La Lega sembra affetta da un infantilismo primordiale e dalla mancanza di rispetto delle regole che la pone come una forza non rispettosa della diversità differenziata delle funzioni e competenze tra politica e giustizia nello Stato di diritto.

La cultura dei leghisti su questo terreno è stata sempre molto debole e non si può certamente dimenticare il ricordo dei leghisti che mostravano il cappio a Montecitorio con il messaggio inquietante che i potenti si processano a furor di popolo e che non ci sono garanzie giuridiche che tengono di fronte all’indignazione popolare.

I cittadini sembrano non seguire con passione queste vicende che ne derivano e anche il conflitto che si sta determinando.
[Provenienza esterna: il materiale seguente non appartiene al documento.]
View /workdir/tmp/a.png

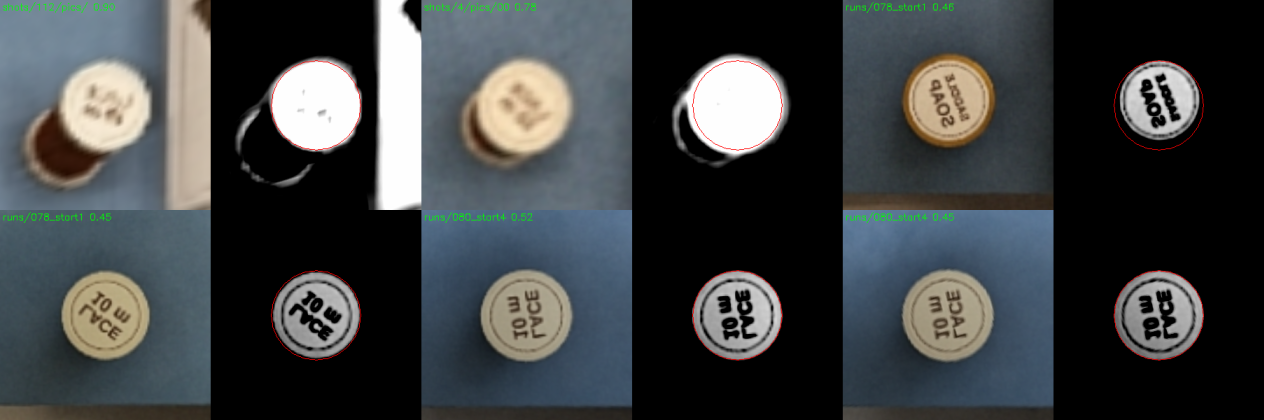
La piazza organizzata a Catania per intimidire i magistrati non si comprende bene se sia dovuto ad un atto di imbecillità politica oppure dovuto ad uno stato confusionale prodotto dai conti elettorali che non tornano e dai rapporti di forza che all’interno del centro-destra cambiano. Se, invece, si trattasse dell’annuncio di una strategia di rifondazione dello Stato di diritto che dovrebbe essere svuotato di tutte le sue garanzie e diventare uno Stato basato sull’arroganza del potere e sulle adunate popolari che decidono su tutto anche su ciò che è giusto o ingiusto, tutto ciò apparirebbe davvero assai inquietante. Una cosa pare comunque certa, ed è quella che la stragrande maggioranza di questo paese non accetterebbe mai che alla forza dei numeri elettorali possa annullare la forza della legge. Insomma, sulla giustizia appare inaccettabile che sia sottomessa agli umori popolari poiché in tal modo non avremo che la fine dello Stato di diritto e dello Stato democratico.